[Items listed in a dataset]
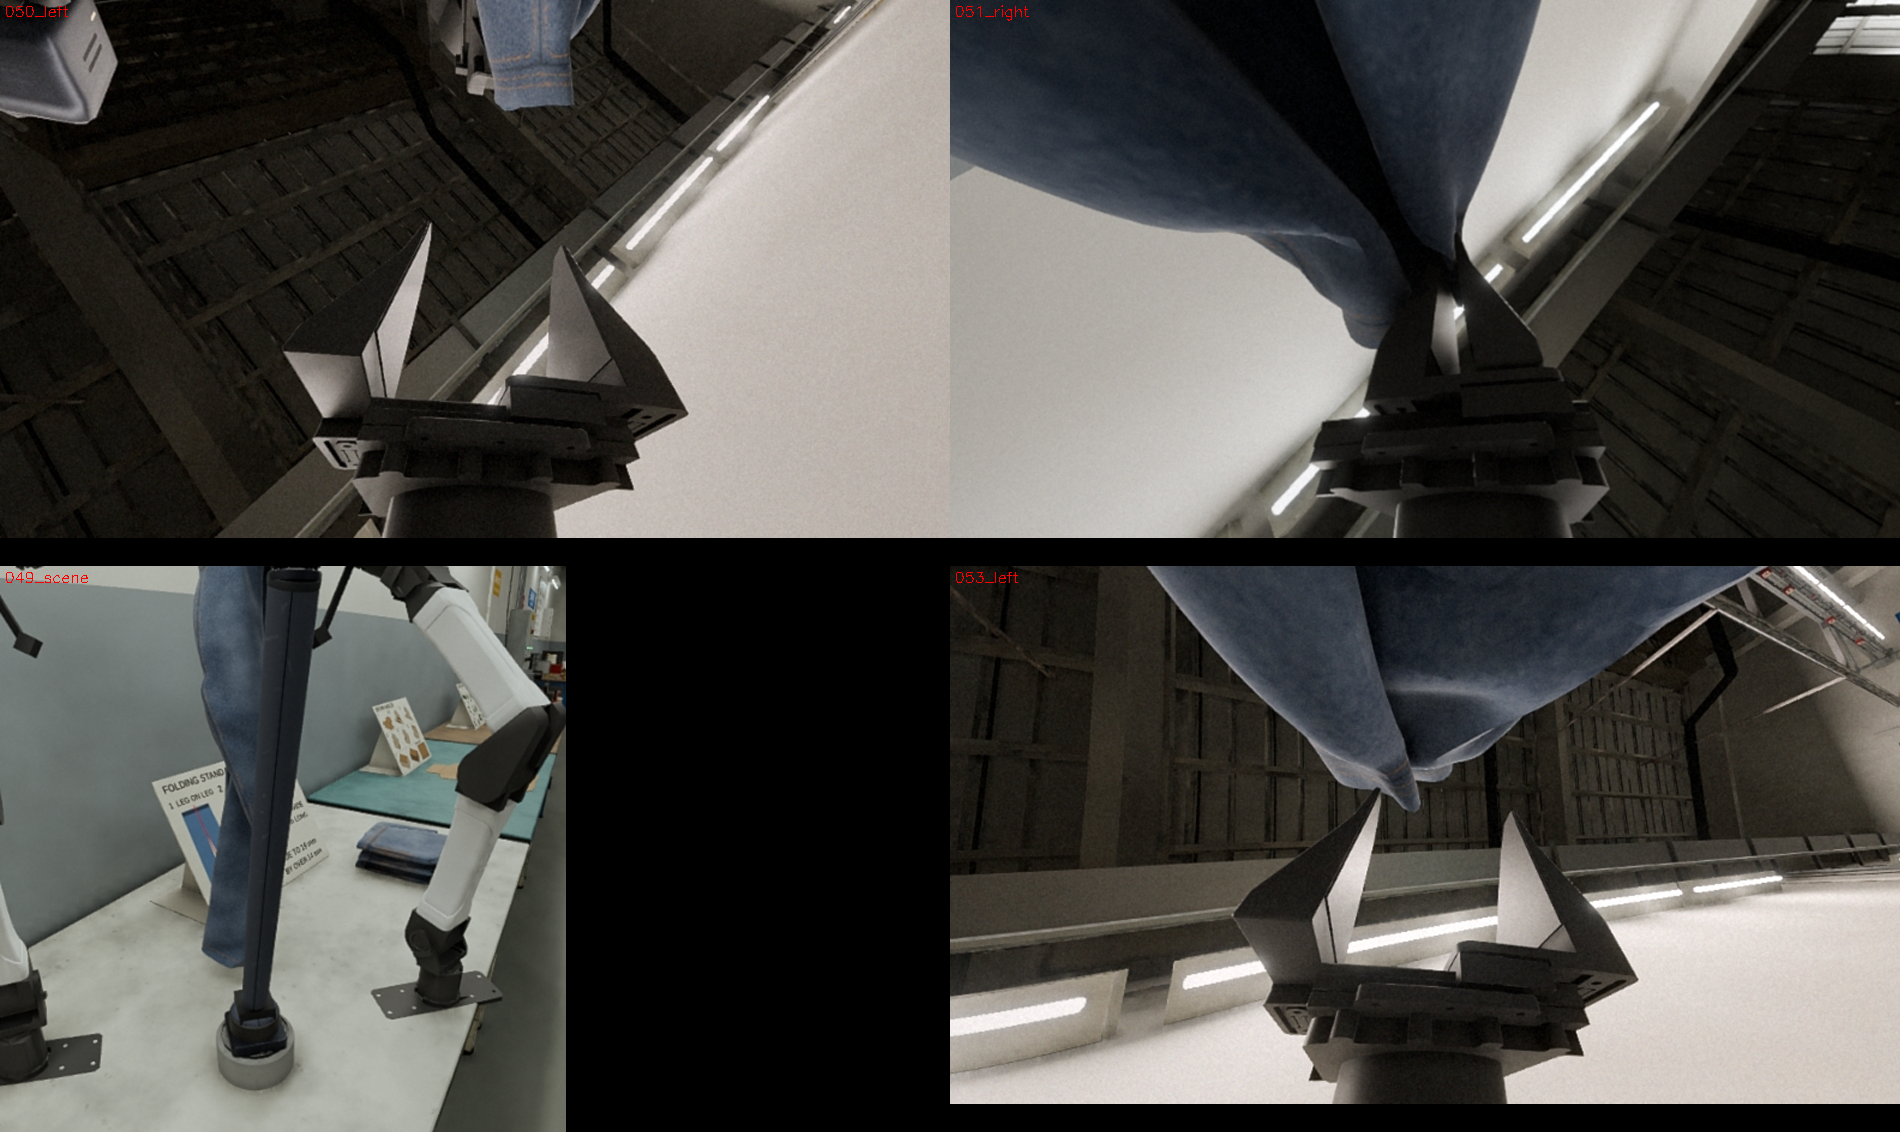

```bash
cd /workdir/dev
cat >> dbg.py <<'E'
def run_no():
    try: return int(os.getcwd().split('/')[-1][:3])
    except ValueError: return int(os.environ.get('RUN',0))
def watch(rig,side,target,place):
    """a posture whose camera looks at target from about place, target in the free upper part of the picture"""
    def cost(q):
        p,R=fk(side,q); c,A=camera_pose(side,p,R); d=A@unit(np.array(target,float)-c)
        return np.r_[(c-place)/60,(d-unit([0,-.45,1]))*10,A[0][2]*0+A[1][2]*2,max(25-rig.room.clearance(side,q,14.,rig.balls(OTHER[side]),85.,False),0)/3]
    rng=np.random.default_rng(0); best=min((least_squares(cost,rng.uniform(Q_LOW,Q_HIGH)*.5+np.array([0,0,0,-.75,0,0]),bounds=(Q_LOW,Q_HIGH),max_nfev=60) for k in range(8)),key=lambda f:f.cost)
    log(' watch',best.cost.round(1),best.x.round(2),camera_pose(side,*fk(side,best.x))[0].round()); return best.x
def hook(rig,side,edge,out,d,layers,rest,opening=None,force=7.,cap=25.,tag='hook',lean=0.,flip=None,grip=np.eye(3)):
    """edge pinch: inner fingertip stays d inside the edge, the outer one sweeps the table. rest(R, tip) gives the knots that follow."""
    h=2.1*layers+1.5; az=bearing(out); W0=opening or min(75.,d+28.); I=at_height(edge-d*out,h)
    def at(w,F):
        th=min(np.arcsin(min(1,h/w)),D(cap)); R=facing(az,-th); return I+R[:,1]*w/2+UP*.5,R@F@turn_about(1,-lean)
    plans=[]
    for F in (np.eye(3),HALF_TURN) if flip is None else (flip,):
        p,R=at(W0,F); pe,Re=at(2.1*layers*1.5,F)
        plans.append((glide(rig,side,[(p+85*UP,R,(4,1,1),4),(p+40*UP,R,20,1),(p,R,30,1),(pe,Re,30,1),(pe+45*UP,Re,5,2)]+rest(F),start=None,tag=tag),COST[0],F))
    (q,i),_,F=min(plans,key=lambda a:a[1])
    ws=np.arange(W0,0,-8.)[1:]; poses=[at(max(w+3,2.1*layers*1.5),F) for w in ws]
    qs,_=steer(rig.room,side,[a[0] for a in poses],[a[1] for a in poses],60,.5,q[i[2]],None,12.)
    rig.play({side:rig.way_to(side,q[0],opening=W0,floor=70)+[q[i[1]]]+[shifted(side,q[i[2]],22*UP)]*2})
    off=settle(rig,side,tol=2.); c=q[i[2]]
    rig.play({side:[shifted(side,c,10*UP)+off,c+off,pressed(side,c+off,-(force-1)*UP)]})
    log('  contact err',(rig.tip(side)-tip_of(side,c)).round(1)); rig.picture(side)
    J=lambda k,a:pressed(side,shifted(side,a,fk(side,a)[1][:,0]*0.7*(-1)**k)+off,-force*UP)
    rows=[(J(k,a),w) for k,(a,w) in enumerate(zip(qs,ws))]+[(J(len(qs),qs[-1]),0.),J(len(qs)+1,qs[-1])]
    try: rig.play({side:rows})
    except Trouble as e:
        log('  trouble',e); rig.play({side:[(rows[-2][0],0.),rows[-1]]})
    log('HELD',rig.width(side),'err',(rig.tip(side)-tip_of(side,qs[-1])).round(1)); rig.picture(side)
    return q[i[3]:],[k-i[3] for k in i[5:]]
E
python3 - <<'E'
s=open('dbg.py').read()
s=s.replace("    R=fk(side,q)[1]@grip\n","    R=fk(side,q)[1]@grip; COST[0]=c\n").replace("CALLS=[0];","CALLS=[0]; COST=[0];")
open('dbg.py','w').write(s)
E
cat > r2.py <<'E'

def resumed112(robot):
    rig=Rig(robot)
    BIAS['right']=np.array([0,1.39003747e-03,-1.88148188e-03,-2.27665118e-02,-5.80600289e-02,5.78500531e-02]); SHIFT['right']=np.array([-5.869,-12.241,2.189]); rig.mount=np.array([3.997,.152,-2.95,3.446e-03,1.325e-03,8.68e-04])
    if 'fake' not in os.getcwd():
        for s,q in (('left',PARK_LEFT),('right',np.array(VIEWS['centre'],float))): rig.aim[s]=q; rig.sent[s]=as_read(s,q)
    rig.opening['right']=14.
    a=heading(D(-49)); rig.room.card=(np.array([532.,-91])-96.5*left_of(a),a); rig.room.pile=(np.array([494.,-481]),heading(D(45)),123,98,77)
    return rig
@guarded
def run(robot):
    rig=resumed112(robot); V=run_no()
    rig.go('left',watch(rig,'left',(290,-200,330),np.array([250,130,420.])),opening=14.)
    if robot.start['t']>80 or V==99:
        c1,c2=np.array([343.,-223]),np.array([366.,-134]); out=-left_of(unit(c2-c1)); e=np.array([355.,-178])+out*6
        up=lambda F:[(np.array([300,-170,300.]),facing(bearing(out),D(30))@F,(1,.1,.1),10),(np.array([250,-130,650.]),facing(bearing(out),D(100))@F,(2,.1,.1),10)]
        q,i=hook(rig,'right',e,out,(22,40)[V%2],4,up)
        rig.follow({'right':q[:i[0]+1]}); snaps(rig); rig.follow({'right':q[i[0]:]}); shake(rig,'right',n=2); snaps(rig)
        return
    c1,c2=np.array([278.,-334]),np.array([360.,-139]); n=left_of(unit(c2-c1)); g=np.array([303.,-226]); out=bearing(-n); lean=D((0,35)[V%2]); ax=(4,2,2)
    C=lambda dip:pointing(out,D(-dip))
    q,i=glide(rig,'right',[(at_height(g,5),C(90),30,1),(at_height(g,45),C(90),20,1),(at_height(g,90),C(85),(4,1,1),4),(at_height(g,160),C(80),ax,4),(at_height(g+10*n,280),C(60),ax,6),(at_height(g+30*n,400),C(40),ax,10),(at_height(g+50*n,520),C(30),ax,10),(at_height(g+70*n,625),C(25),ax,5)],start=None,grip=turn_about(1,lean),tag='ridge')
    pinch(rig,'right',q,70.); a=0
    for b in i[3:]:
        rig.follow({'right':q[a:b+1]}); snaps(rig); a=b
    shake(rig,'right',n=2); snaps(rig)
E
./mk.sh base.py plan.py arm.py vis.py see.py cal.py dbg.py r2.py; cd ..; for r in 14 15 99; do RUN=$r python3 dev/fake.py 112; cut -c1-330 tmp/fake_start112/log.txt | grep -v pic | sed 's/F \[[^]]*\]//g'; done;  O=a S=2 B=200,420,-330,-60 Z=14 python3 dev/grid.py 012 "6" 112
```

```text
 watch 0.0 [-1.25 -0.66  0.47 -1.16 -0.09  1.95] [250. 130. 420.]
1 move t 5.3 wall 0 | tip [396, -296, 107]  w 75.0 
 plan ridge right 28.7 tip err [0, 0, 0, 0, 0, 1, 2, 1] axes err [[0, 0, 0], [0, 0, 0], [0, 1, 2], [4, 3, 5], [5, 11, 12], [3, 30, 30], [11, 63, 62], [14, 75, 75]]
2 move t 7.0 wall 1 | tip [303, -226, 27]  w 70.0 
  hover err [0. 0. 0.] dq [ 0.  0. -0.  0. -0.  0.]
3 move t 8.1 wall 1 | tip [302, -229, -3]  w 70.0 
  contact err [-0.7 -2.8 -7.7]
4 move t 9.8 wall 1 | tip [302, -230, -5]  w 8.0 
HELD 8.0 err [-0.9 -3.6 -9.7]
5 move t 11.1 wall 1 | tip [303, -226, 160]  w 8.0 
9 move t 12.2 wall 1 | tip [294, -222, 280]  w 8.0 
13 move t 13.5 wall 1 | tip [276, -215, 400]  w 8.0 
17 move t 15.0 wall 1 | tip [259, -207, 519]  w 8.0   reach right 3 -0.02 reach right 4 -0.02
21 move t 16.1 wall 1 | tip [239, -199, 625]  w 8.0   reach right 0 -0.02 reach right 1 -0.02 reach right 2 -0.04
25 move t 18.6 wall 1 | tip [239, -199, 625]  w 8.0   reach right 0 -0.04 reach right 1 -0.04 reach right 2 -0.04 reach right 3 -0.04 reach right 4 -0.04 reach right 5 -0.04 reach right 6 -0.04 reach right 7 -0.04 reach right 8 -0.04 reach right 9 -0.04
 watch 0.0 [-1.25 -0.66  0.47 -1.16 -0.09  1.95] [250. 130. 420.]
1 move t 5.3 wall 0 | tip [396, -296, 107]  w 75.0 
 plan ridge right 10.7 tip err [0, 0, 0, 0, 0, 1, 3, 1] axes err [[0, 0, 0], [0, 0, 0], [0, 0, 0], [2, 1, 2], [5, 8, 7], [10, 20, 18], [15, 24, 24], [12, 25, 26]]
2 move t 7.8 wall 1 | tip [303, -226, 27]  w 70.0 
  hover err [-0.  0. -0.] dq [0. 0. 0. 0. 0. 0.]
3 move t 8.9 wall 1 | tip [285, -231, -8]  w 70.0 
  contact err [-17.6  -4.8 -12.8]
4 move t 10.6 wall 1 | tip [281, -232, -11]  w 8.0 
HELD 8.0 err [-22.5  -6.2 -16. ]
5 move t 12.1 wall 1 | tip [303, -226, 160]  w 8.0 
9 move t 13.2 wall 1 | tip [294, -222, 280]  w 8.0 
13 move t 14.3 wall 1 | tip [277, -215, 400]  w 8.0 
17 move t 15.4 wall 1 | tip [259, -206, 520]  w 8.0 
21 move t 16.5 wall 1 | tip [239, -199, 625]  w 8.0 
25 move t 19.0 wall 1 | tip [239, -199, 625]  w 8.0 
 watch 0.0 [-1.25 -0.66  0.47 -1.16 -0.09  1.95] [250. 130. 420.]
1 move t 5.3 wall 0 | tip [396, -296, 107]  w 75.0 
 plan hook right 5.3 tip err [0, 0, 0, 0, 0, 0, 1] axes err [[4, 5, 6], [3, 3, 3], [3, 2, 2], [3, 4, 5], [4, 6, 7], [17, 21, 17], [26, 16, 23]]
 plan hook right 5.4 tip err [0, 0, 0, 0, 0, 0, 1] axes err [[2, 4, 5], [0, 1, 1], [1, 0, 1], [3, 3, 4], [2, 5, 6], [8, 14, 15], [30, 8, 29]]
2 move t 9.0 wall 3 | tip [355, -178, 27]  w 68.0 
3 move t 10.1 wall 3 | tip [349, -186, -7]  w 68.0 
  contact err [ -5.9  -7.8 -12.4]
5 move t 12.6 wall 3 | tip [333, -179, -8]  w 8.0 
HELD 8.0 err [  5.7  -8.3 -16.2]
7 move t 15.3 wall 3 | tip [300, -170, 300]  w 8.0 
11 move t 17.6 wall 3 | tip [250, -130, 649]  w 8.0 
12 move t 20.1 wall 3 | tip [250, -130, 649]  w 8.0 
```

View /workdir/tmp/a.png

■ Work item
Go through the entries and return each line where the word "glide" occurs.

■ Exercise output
        plans.append((glide(rig,side,[(p+85*UP,R,(4,1,1),4),(p+40*UP,R,20,1),(p,R,30,1),(pe,Re,30,1),(pe+45*UP,Re,5,2)]+rest(F),start=None,tag=tag),COST[0],F))
    q,i=glide(rig,'right',[(at_height(g,5),C(90),30,1),(at_height(g,45),C(90),20,1),(at_height(g,90),C(85),(4,1,1),4),(at_height(g,160),C(80),ax,4),(at_height(g+10*n,280),C(60),ax,6),(at_height(g+30*n,400),C(40),ax,10),(at_height(g+50*n,520),C(30),ax,10),(at_height(g+70*n,625),C(25),ax,5)],start=None,grip=turn_about(1,lean),tag='ridge')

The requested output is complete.